Once in Vancouver and at the hospital we made our way to the neuro icu area, called to go see her and they told us to come back. I don’t know why i was mad about it however i was. I wanted to see her, i wanted to be close and as much as i wanted to get in they were not going to let me so reluctantly i turned and walked back down the hall towards towards the waiting room. My sister Patti and niece Jessica were on route so we went down to the lobby cafeteria to wait for them. We waited the allotted time and headed back up to the floor to see if we could see suzi. Unfortunately we still had to wait a bit more. While sitting in the little waiting room on the floor my sisters kids, ex husband and current wife arrived. We moved ourselves to the big cafeteria on the floor
As stressful as it was the waiting, i have to admit it was nice that we could all be there. it was nice that even though Suzi and the kids dad had been apart for so long that he came to support the kids and make sure suzi was ok. what was more amazing to me was that his wife joined. She was genuinely concerned for my sister and the well being of everyone. My sister not knowing it in this moment was truly blessed.
The next four days consisted of sitting with suzi though no one really knows if she knew we were there or not. I would sing to her. I sang everything under the sun however the song she seemed to show signs of anything was always remember me this way by lady gaga. My husband filmed me singing to her. at first i was so mad, it was so private and he recorded it, however, when he let me watch it i totally appreciated it. it was love, maybe that is why it was a love song ..

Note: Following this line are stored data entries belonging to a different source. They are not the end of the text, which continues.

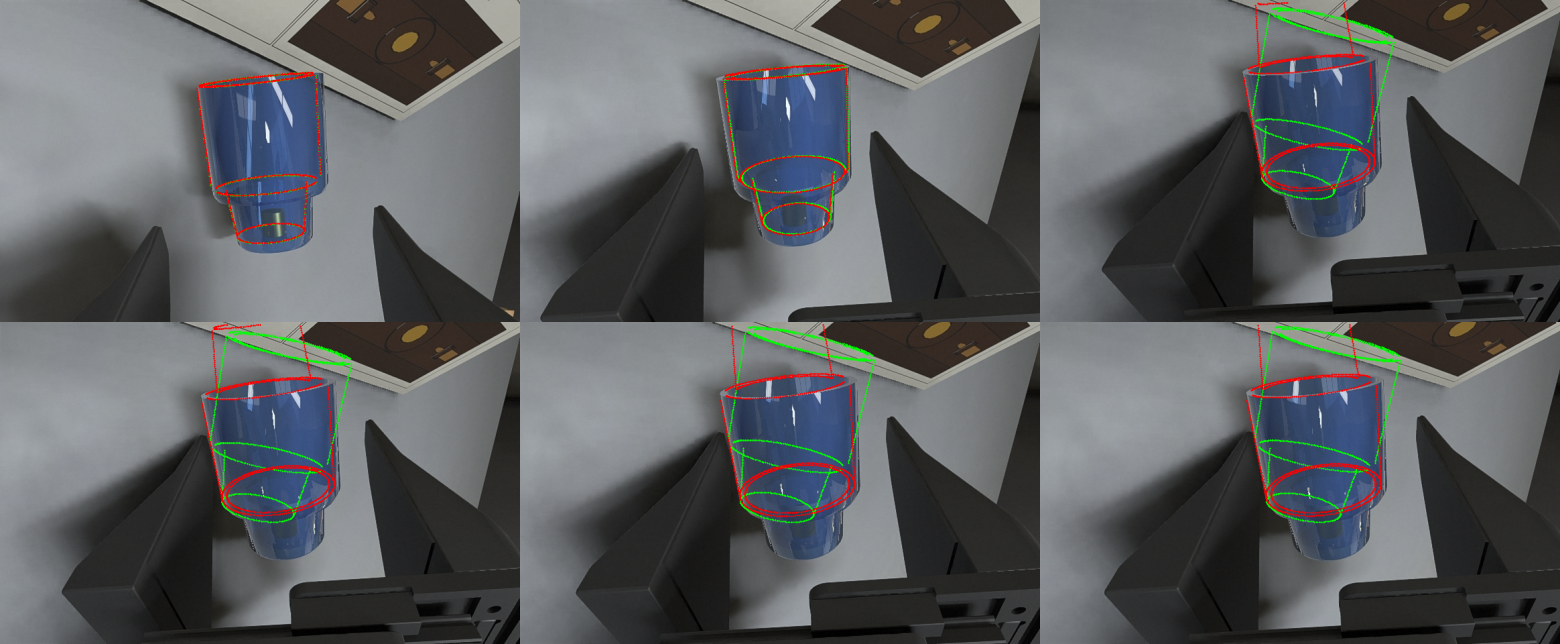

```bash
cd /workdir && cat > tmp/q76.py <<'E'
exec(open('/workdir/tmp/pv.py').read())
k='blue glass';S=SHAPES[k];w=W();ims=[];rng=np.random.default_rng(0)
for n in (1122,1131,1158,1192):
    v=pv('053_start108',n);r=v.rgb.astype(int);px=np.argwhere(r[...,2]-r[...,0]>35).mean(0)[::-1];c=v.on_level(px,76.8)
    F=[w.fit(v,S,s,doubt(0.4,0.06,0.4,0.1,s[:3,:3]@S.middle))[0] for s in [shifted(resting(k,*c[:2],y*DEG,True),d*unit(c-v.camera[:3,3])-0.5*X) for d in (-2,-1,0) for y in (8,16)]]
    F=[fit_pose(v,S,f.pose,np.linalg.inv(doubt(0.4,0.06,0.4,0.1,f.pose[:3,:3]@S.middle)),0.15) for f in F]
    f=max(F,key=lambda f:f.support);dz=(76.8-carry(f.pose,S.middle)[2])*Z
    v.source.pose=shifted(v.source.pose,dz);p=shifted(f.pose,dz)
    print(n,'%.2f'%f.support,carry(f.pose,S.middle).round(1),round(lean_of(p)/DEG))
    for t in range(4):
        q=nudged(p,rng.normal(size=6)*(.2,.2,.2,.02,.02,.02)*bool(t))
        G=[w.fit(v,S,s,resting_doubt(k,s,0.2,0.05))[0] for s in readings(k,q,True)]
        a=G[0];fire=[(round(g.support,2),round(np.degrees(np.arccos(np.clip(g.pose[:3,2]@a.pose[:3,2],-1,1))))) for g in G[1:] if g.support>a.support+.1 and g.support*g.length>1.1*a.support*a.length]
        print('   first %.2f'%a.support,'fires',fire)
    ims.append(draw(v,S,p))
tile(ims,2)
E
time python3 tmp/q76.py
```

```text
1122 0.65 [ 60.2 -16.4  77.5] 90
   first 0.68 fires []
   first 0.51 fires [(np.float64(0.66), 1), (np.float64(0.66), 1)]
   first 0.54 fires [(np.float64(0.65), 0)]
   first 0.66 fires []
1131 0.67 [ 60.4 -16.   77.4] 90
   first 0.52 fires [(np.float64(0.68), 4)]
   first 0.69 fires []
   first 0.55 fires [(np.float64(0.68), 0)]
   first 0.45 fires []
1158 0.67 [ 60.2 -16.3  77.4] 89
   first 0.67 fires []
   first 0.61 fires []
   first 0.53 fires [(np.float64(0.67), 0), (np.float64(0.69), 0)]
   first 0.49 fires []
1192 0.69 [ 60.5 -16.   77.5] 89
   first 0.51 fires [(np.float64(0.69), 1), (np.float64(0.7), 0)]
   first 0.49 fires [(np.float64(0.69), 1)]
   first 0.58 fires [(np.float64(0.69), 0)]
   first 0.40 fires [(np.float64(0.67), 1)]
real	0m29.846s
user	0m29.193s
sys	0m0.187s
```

it was tough, she got a fever, she crashed, they had to up meds for seizures, fluid was building in her brain, her blood pressure was high, it felt like she was fighting a loosing battle. no surgery because they felt she wasn’t going to survive so no point. however four days in she decided to prove them wrong. i was sitting singing probably being annoying and her blood pressure was going high and her heart rate. i started to panic the nurse told me it was ok, so i kept going and then her eyes fluttered.. oh my god talk about excitement i started to yell at the nurse is that normal what is happening is she waking up?? is she stroking out… what’s happening? So she calmly came over and said Susan open your eyes. She did.. then closed them. She again said Susan open your eyes your sister is her….She did, the nurse says can you see your sister, she moved her eyes to find me and she did…oh my heart..then she tried to mouth hey baby girl. i have never wanted to cry with joy so much. I couldn’t believe it.. here i was waiting to my sisters time to run out and her she was looking at me, trying to say hi. what an incredible human.
This changed the game plan. The surgeon told me that they would now do surgery to stop the bleed. i still am amazed that she bleed for so many days and was still fighting. though i shouldn’t be surprised she bleed for 4 days when she had her first aneurysm before she was 30 rupture. she was in and out of consciousness and still needed the life support. She went in for surgery the day before her 57 th birthday. i told her they were doing it so she could dance at her next one.
When the surgeon called me for consent to the surgery i panicked. I had already signed off on the DNR (do not resuscitate), what if something happened during surgery when she is showing signs of survival, i cried a lot while talking with him. He reassured me that he would do all he could for her survival. That he would call me and tell me how successful it was when he was done. This lovely surgeon had done another surgery on my sister, i believe it was her third aneurysm he put coils in. This was my sister fourth aneurysm and she still has one inside her head that hasn’t done much of anything but hang out for the last 10 years. That amazing little bean went through surgery and came out the other side beautifully. Id like to say that made everything better however, this is just a start of her journey and how amazing she is.